If country = "US" Then
    If weight <= 1 Then shipping = "Standard" Else shipping = "Heavy"
Else
    shipping = "International"
End If

IIf is a function, not a statement — handy for a one-line two-way pick, but it evaluates both arguments (same no-short-circuit rule), so never put a divide-by-zero or risky call inside it:

Range("C2").Value = IIf(Range("A2").Value > 0, "Profit", "Loss")

When to use If vs Select Case

Situation Use
Branches ask about different variables If...ElseIf
1–2 outcomes If...Else
3+ outcomes all testing the same value Select Case
Ranges of one value (1–10, 11–20…) Select Case ... To

The honest rule: different questions → checklist (If); same value, many answers → switchboard (Select Case).

Common errors — and why they happen

  • "Block If without End If" / "Else without If". You mixed single-line and block syntax. Re-indent; each block If needs exactly one End If.
  • The condition is always true/false. Usually a type mismatch (text vs number) or case sensitivity ("Yes" <> "yes"). Debug.Print the condition to see what VBA actually evaluates.
  • A "guard" still crashes. No short-circuit — split the And into nested Ifs.
  • Text comparison misses. "paid" <> "Paid". Wrap both sides in LCase(), or set Option Compare Text.

When the conditions outlive the code

If is the right tool for branching on different questions — but business rules don't sit still. Every new threshold means editing, re-testing, and hoping you didn't break a branch six months later. ExcelMaster Agent lets you state the rule in plain English — "flag rows in column D where the due date has passed and status isn't Paid, and colour them red" — and generates the logic, no End If to forget. Try it free →

FAQ

When should I use If instead of Select Case? When your branches ask about different variables, or you only have one or two outcomes. The moment every branch tests the same value against three or more options, Select Case reads better.

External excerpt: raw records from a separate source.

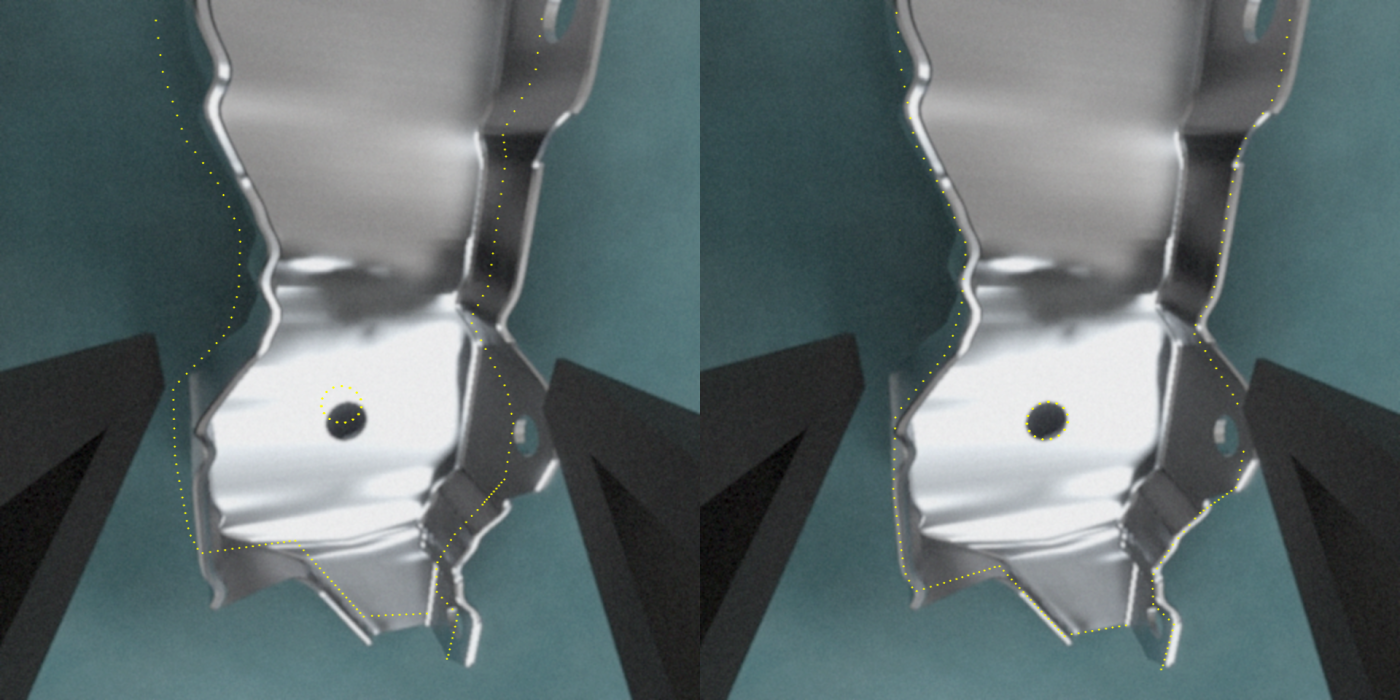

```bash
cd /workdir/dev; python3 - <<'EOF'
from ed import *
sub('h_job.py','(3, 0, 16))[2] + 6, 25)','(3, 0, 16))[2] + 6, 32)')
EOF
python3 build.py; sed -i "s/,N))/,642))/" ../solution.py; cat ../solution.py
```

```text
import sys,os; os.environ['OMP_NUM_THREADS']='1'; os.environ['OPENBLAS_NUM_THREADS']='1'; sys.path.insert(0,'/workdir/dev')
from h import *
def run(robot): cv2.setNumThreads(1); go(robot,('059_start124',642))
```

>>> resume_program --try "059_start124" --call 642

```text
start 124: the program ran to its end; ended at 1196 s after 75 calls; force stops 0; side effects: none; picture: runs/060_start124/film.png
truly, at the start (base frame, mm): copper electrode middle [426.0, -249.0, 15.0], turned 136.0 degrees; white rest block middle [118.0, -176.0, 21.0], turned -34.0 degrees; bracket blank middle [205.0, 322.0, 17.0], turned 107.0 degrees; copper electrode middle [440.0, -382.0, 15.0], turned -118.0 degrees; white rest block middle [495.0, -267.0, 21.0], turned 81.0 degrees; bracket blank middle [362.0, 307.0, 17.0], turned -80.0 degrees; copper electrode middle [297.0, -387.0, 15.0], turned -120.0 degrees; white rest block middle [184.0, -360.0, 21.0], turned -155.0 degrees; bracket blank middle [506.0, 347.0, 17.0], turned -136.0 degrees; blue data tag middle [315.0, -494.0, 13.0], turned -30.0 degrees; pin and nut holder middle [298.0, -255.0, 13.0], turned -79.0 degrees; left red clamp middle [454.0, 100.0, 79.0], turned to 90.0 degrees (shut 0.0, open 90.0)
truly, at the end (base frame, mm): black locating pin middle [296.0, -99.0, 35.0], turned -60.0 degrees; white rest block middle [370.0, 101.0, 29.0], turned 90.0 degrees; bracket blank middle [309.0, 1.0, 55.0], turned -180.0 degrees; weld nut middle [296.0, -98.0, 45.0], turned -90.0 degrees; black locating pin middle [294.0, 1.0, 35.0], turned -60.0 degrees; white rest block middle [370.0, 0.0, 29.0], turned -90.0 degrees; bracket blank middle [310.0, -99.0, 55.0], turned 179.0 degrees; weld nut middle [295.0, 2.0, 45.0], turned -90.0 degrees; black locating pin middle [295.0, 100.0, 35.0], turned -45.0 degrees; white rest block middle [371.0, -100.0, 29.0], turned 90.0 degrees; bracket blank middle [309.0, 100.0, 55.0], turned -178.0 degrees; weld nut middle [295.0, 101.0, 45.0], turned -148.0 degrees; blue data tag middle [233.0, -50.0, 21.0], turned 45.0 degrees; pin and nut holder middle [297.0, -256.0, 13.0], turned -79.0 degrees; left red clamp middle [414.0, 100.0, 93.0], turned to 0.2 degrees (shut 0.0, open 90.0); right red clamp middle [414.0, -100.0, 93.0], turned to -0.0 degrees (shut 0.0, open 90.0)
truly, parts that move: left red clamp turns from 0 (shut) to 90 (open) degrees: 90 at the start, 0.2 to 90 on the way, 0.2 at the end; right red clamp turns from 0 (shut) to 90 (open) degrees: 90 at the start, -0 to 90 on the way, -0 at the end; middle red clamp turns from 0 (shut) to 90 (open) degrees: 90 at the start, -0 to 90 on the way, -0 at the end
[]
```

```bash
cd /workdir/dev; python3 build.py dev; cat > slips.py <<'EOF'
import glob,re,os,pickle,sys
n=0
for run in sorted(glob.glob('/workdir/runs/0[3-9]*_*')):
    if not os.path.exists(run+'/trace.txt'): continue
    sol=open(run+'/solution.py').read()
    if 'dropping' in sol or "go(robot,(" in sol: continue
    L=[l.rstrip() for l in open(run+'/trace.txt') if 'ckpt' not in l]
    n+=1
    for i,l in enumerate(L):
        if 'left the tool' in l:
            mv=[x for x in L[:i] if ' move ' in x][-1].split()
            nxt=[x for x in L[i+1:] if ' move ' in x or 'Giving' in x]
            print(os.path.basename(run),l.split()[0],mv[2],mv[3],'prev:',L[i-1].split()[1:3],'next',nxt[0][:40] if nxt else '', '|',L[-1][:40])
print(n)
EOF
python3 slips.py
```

Does VBA short-circuit And / Or? No. VBA evaluates both operands every time. Never put a call that could error (on a Nothing object, a missing key) in the second half of an And — nest the conditions instead.

Can I write If Then Else on one line? Only for a single action with no multi-line Else: If x > 0 Then y = 1. Add an Else or a second statement and you must use the block form with End If.

What's the difference between If and IIf? If is a statement that controls which lines run. IIf() is a function that returns one of two values — and it evaluates both, so keep risky expressions out of it.